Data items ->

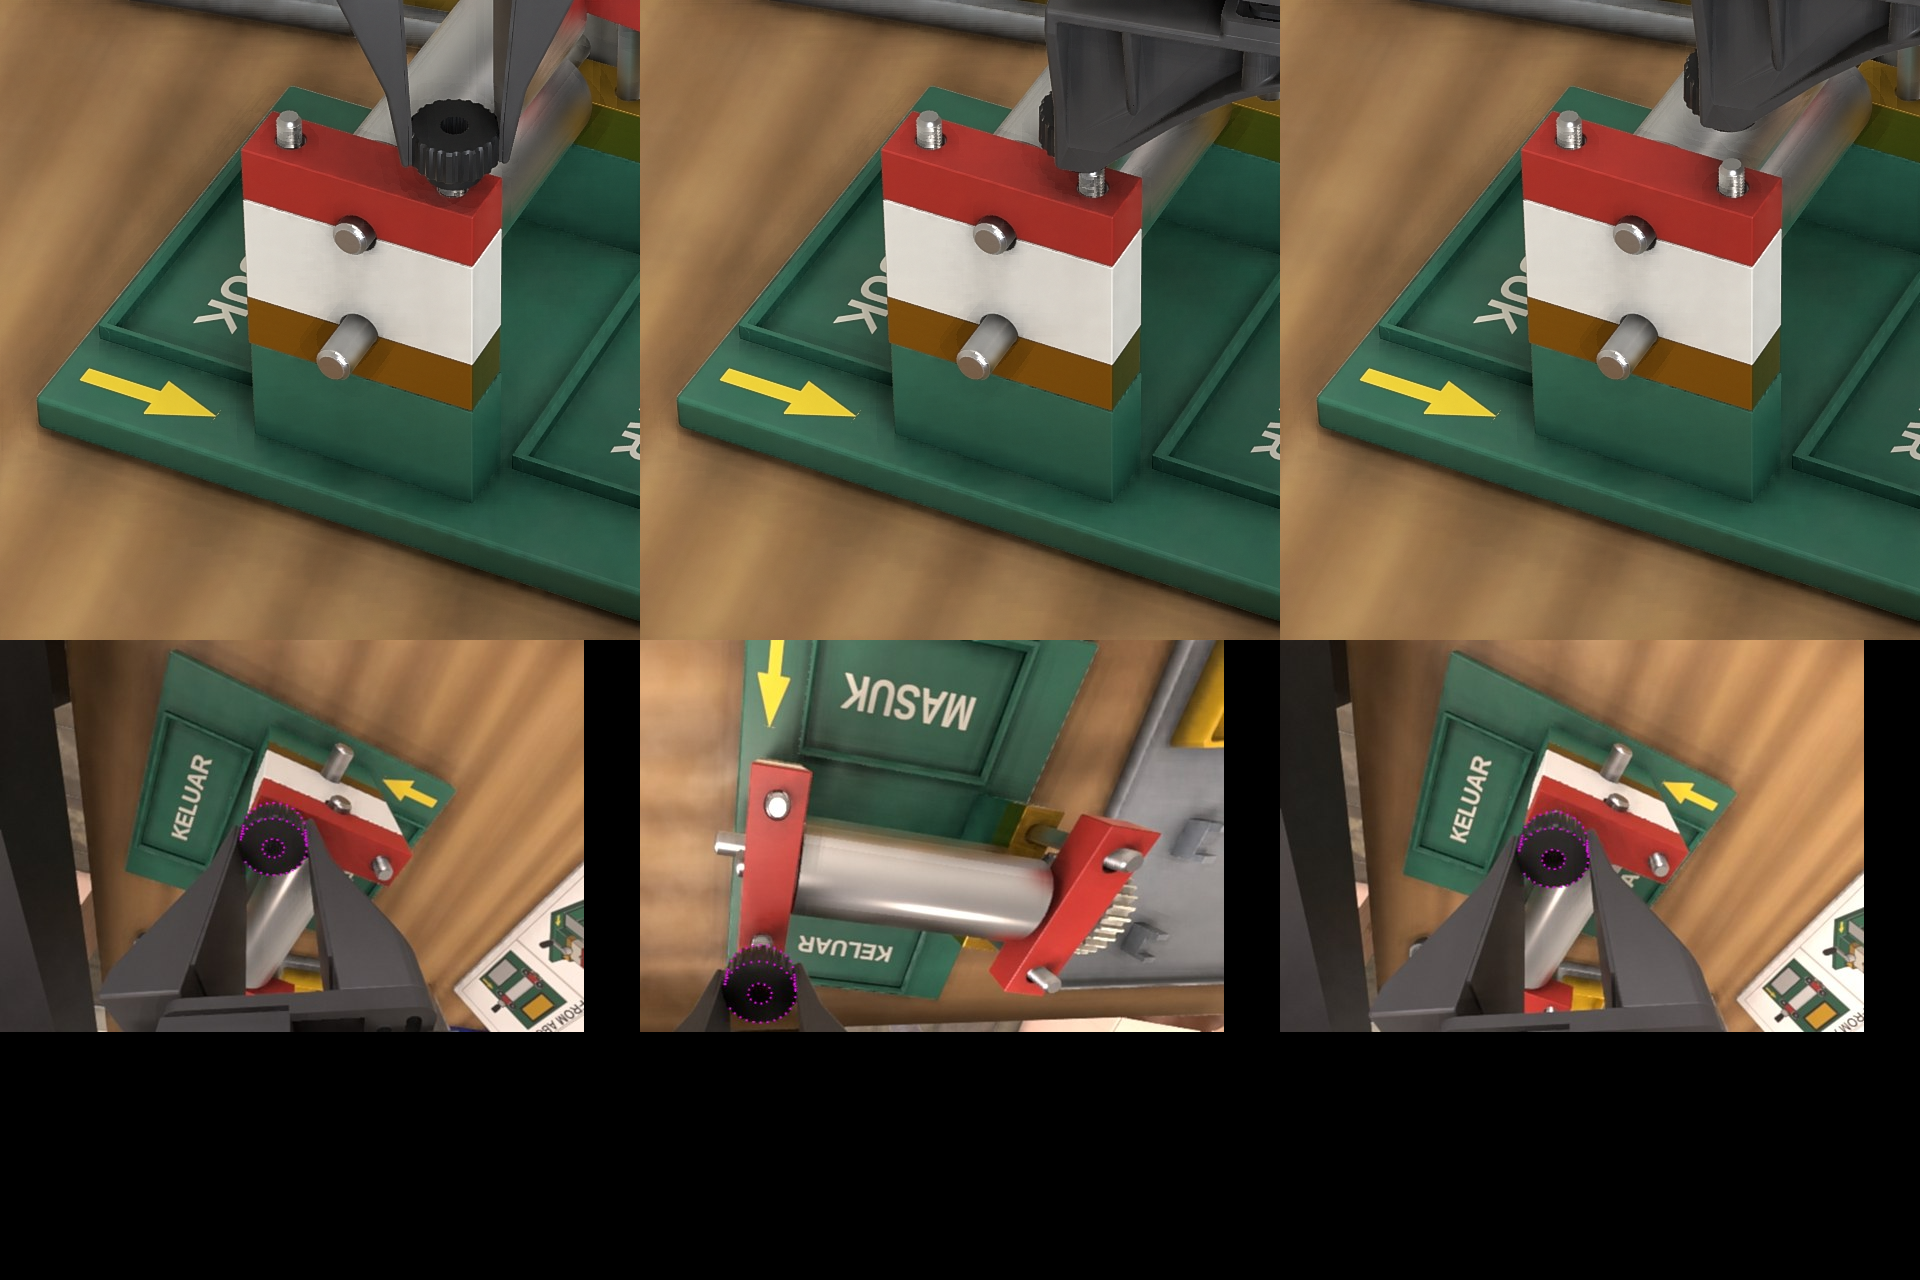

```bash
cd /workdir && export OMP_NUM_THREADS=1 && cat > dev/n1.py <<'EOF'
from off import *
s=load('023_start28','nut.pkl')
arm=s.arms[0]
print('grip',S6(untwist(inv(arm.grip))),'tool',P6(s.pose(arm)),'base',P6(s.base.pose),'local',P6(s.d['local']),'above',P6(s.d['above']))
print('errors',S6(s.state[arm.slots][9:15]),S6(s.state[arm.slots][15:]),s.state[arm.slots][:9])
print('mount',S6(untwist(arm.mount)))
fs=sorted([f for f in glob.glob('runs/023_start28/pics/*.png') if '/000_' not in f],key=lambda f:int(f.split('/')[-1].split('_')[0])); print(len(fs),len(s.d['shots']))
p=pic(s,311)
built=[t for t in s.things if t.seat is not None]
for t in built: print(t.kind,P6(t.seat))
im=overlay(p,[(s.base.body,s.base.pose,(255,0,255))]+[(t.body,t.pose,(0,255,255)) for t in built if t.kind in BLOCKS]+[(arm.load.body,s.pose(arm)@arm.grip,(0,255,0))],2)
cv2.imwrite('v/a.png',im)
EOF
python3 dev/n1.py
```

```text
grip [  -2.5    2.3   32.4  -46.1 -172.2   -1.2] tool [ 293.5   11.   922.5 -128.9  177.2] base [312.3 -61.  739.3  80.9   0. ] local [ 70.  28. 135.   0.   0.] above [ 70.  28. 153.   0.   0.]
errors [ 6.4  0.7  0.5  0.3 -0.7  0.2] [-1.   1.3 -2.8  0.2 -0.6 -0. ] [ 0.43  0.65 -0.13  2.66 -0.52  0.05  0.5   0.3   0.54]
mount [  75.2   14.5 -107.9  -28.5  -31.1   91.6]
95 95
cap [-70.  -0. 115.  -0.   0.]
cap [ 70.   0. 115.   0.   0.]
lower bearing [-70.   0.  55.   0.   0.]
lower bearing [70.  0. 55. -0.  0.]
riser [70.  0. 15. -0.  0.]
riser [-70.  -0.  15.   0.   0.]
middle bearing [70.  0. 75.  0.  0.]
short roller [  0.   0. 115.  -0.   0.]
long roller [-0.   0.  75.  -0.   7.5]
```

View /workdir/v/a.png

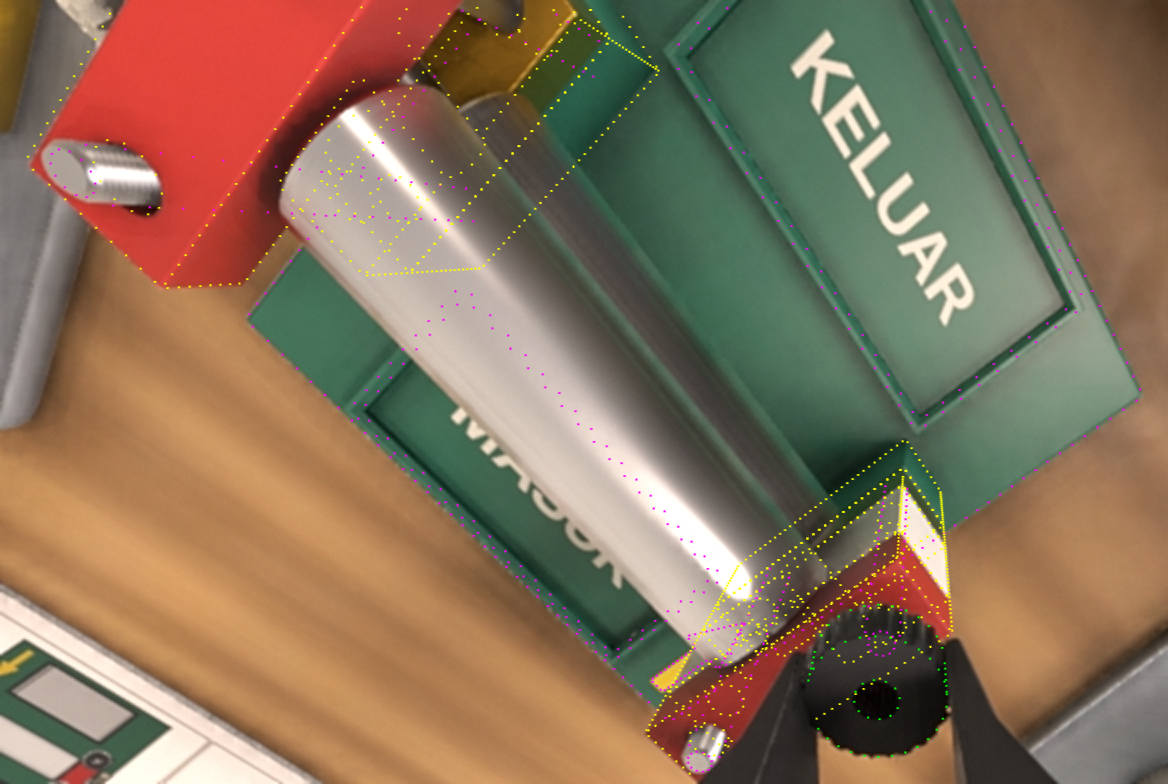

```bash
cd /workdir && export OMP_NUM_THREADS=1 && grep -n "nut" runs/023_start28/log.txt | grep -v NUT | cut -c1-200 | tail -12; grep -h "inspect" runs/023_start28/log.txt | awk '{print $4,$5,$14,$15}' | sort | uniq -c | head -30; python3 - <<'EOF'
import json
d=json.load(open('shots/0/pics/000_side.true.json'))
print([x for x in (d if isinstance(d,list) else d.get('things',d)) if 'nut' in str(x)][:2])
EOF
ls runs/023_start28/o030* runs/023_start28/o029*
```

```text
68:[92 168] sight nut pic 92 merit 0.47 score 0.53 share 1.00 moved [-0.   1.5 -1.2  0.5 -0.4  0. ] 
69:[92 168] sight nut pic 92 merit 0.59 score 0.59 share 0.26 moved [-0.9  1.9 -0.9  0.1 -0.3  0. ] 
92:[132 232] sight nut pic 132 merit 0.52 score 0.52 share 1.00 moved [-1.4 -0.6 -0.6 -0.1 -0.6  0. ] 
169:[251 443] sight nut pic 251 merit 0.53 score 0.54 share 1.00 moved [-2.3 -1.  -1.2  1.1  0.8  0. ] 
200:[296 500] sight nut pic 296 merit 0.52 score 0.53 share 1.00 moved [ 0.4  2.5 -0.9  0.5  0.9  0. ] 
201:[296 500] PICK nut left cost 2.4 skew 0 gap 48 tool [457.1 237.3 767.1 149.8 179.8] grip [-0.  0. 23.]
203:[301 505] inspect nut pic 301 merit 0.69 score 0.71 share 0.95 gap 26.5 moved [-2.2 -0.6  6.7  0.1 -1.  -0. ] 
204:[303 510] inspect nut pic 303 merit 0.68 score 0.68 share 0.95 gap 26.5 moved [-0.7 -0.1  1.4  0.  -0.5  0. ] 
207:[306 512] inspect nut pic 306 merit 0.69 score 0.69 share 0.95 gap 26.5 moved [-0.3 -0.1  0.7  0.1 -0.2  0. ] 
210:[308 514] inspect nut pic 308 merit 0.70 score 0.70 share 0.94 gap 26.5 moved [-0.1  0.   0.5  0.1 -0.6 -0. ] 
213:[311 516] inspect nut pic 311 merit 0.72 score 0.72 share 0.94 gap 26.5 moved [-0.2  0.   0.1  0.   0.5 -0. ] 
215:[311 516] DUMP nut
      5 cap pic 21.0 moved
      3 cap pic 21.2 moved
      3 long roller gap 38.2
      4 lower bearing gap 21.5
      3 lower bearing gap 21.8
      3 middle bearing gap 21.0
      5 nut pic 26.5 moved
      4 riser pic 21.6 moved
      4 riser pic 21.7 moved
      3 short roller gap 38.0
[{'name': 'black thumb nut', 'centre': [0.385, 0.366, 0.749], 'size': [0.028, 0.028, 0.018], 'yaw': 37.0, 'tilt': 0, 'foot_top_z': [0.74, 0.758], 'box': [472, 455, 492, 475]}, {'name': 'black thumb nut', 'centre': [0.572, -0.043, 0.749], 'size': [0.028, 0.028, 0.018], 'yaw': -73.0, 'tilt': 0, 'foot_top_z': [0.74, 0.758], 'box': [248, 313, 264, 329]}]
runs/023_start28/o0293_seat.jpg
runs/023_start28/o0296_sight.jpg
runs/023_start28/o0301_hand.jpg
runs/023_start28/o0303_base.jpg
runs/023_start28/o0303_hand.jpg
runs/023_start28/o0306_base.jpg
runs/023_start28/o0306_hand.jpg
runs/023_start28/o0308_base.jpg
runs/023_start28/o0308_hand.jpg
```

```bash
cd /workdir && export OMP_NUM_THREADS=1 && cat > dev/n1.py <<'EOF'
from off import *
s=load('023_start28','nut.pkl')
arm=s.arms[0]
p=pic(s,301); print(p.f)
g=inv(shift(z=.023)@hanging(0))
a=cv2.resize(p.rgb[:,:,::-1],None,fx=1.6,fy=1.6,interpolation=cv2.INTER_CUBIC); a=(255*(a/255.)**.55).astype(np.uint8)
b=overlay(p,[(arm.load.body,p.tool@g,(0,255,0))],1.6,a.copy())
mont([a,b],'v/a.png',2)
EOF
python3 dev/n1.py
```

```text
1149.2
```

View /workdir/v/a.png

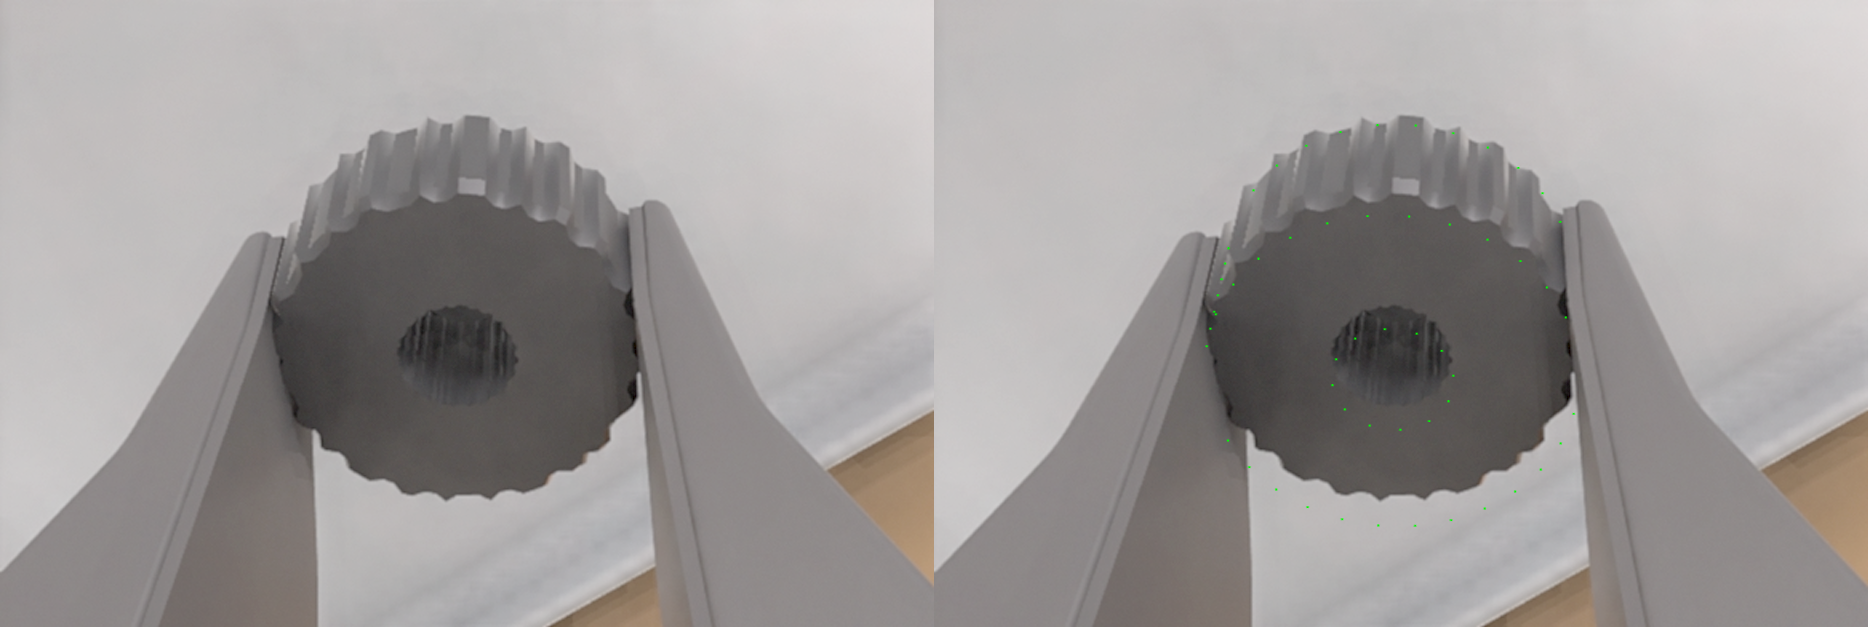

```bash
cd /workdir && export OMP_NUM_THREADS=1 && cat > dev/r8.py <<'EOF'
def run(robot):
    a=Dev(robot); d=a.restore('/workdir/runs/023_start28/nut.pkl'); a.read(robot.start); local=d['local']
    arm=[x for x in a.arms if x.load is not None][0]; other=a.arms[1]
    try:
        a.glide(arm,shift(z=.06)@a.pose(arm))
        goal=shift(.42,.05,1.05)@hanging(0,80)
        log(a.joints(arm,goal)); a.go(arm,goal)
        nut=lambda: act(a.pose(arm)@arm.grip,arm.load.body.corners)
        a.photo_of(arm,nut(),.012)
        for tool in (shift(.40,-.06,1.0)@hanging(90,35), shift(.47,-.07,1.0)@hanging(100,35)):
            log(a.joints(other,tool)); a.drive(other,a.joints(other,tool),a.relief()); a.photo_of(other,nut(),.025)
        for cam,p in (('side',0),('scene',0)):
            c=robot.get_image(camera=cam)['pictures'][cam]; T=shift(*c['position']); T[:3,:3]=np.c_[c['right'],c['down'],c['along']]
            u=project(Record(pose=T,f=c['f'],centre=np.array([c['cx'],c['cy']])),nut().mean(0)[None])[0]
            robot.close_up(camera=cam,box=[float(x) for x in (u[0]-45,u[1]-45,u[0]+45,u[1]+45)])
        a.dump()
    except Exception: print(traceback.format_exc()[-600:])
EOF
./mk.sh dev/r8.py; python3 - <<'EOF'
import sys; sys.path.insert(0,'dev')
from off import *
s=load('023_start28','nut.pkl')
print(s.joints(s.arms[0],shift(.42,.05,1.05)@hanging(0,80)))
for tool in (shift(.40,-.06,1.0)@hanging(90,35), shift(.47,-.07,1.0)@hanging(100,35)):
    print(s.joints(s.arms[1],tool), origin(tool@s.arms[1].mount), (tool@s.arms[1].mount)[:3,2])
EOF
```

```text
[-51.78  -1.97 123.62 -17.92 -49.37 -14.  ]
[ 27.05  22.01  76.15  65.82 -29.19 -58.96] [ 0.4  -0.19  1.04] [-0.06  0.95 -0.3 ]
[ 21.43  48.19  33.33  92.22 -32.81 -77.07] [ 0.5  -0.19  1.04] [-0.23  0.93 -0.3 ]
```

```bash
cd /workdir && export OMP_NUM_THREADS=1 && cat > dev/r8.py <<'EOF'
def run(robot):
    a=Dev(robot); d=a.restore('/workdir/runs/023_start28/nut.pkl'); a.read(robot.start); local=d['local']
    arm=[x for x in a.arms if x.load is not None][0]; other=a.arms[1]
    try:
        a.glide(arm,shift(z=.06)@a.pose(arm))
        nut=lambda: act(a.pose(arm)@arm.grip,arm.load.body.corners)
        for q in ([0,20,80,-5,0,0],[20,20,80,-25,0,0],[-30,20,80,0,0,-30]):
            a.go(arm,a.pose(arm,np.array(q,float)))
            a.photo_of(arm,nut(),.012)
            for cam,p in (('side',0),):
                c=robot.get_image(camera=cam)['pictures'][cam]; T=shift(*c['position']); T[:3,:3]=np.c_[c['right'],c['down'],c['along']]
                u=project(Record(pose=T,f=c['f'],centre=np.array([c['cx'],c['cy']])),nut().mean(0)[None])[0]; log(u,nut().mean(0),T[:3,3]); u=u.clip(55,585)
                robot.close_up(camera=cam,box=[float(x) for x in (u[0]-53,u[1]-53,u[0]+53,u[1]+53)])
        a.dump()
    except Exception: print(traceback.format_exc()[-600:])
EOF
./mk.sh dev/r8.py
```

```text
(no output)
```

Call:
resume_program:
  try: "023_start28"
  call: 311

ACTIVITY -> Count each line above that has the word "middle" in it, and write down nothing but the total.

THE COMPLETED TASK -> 2